Hope on the Horizon: Exploring Next-Generation GLP-1 Incretin Drugs

Julio P. Frias and colleagues (2024, J Clin Invest) discuss emerging multi-agonist therapies, including:

• GLP-1/GIP dual agonists

• GLP-1/GIP/glucagon triple agonists

  
  

The hypothesis is that broader metabolic and anti-inflammatory signaling may exert stronger systemic and possibly central effects.

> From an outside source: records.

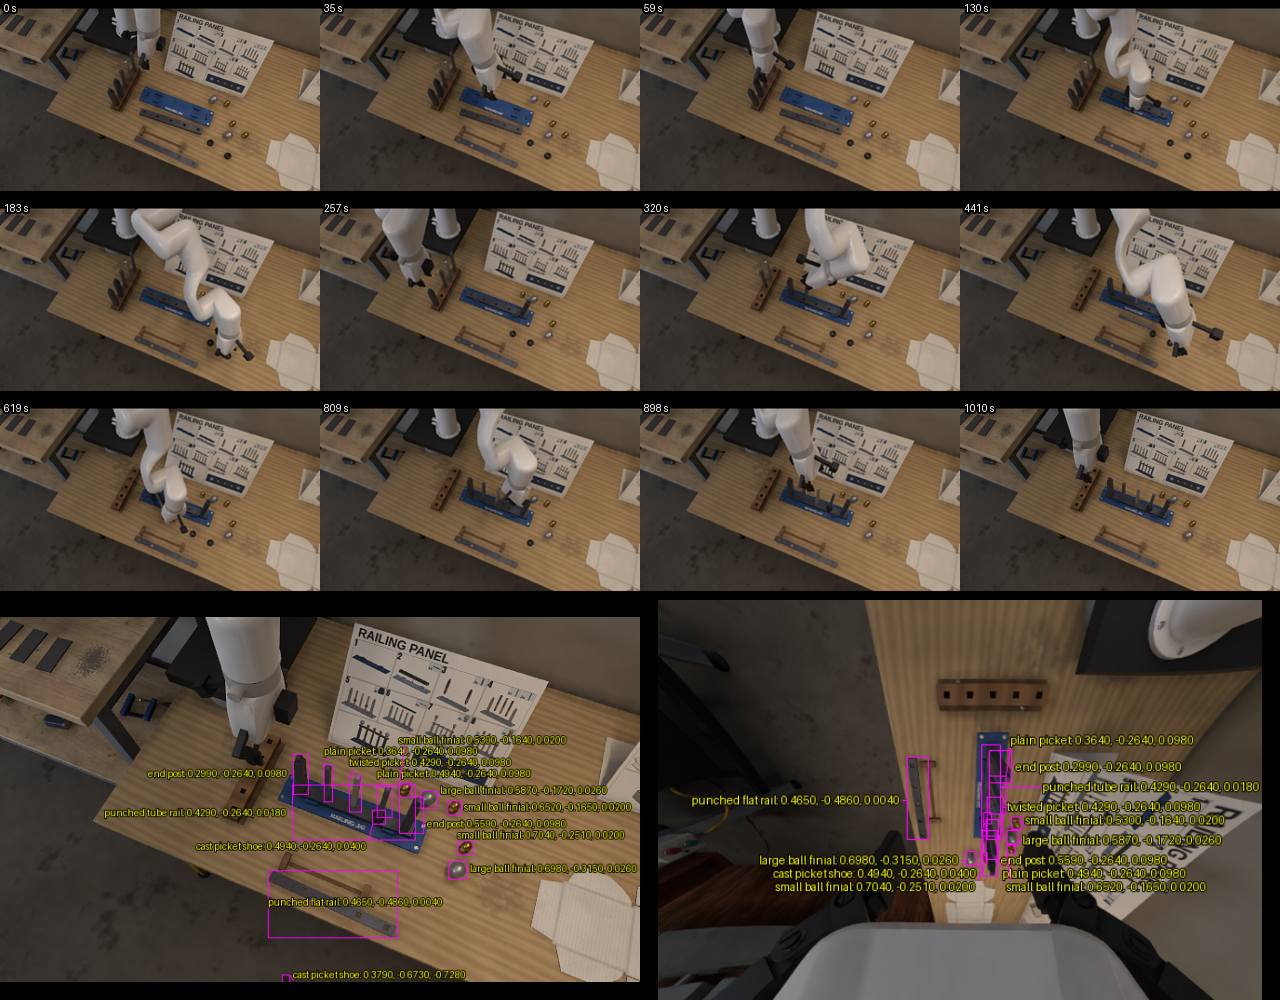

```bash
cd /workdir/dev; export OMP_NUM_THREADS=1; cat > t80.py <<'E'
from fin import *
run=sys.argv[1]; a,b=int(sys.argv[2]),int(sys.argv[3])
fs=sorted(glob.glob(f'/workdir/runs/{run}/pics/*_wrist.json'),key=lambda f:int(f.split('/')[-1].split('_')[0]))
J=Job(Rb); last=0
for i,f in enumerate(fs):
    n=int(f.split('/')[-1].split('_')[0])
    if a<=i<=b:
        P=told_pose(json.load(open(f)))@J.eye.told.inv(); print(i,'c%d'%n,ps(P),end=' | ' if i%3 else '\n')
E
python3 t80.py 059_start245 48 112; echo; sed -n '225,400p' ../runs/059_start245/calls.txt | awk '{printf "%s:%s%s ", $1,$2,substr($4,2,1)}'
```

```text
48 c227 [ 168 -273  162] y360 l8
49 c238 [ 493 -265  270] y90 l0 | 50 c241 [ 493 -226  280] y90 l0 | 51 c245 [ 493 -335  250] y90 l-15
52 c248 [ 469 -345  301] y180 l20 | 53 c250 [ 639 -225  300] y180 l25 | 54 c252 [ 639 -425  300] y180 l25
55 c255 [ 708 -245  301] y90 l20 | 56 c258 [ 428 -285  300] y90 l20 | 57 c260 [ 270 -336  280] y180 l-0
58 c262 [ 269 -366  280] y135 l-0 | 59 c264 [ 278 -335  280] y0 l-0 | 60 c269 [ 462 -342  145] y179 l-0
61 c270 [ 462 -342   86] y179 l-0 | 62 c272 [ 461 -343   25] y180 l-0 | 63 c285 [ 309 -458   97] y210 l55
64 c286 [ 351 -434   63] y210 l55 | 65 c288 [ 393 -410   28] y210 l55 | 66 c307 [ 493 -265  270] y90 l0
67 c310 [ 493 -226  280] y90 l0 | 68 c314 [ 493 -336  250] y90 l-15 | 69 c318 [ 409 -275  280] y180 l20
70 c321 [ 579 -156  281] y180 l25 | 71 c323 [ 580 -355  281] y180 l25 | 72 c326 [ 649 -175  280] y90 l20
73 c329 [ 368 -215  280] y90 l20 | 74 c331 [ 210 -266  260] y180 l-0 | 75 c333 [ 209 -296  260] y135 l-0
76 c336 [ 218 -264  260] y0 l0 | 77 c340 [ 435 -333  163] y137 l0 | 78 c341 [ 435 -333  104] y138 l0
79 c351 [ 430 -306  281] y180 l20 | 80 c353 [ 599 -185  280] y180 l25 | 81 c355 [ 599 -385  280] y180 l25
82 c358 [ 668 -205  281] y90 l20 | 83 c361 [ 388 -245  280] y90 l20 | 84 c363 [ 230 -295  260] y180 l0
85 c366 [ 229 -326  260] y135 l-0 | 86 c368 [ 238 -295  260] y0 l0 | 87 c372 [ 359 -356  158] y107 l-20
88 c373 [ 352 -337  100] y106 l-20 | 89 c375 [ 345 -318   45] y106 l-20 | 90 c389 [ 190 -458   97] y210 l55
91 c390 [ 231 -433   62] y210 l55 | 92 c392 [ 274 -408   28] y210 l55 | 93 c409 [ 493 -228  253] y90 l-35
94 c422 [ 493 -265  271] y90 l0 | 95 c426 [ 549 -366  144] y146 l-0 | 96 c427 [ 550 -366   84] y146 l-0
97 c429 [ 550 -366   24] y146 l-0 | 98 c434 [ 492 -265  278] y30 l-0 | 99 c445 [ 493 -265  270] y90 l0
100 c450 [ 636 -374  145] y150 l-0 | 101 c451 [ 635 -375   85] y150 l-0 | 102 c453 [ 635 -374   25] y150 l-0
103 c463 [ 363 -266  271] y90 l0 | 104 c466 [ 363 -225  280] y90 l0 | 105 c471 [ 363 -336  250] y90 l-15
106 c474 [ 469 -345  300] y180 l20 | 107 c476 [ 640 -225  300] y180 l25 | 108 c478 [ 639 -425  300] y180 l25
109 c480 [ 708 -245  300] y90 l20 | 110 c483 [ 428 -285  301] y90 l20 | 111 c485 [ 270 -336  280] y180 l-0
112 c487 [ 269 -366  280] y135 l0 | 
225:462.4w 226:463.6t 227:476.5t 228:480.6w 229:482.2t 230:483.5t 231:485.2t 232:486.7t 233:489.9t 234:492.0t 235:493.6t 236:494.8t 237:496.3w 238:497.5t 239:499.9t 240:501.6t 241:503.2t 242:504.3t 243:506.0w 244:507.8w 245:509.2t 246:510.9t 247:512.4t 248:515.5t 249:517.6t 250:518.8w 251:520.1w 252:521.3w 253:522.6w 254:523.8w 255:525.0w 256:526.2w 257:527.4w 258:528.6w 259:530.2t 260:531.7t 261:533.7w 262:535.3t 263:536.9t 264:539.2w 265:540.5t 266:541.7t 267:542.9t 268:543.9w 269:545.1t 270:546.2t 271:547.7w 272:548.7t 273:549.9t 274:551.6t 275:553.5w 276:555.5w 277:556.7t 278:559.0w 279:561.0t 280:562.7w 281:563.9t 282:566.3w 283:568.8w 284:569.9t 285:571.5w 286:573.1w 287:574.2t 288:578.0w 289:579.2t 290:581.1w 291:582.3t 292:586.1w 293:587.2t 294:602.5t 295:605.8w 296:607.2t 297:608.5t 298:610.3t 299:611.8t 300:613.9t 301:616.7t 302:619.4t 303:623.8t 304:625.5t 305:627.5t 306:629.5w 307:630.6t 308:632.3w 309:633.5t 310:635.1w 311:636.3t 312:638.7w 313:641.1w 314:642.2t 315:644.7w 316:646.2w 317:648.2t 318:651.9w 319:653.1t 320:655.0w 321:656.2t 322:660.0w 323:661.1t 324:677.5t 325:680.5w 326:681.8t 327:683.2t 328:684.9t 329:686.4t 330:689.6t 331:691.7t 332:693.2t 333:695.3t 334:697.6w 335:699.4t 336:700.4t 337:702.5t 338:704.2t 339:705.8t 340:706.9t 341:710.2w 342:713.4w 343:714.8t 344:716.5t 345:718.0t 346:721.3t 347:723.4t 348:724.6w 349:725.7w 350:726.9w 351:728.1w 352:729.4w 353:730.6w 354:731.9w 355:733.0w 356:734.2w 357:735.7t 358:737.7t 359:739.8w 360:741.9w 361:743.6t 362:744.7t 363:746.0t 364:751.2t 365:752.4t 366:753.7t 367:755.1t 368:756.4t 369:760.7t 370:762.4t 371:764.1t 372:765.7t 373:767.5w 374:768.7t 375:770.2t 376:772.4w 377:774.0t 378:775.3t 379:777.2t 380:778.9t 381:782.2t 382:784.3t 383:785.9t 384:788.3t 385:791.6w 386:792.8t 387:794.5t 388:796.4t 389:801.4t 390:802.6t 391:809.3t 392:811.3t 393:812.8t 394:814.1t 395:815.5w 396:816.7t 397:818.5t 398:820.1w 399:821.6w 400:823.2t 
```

However, robust randomized data in Alzheimer’s populations remain limited.

Dual and triple incretin agonists (GLP-1/GIP and GLP-1/GIP/glucagon combinations) may exert broader metabolic, anti-inflammatory effects and possibly central nervous system effects.

Frias JP et al., "Emerging multi-agonist incretin therapies and their potential in metabolic and neurodegenerative disease". J Clin Invest
. 2024.

Where We Actually Stand

• The metabolic hypothesis is biologically plausible.

• Brain insulin resistance is well-documented.

• Observational signals are intriguing.

• Phase III semaglutide trials in symptomatic Alzheimer’s were negative.

• Next-generation incretins remain investigational.

  
  

Final Perspective

The exploration of GLP-1–based therapies in Alzheimer's disease reflects a broader shift:

• Neurodegeneration is no longer viewed as an isolated brain pathology.

• It is increasingly understood as a systemic, metabolic–inflammatory disorder with central manifestations.

• At present, GLP-1 receptor agonists are not established treatments for Alzheimer’s disease. But the metabolic lens is not going away.

• The next decade will likely focus less on amyloid alone and more on systemic resilience, metabolic integrity, and early intervention.

  
  

In conclusion, the ongoing research into the metabolic aspects of Alzheimer’s disease presents a promising avenue for future therapies. Understanding the interplay between metabolism and neurodegeneration will be essential in developing effective interventions.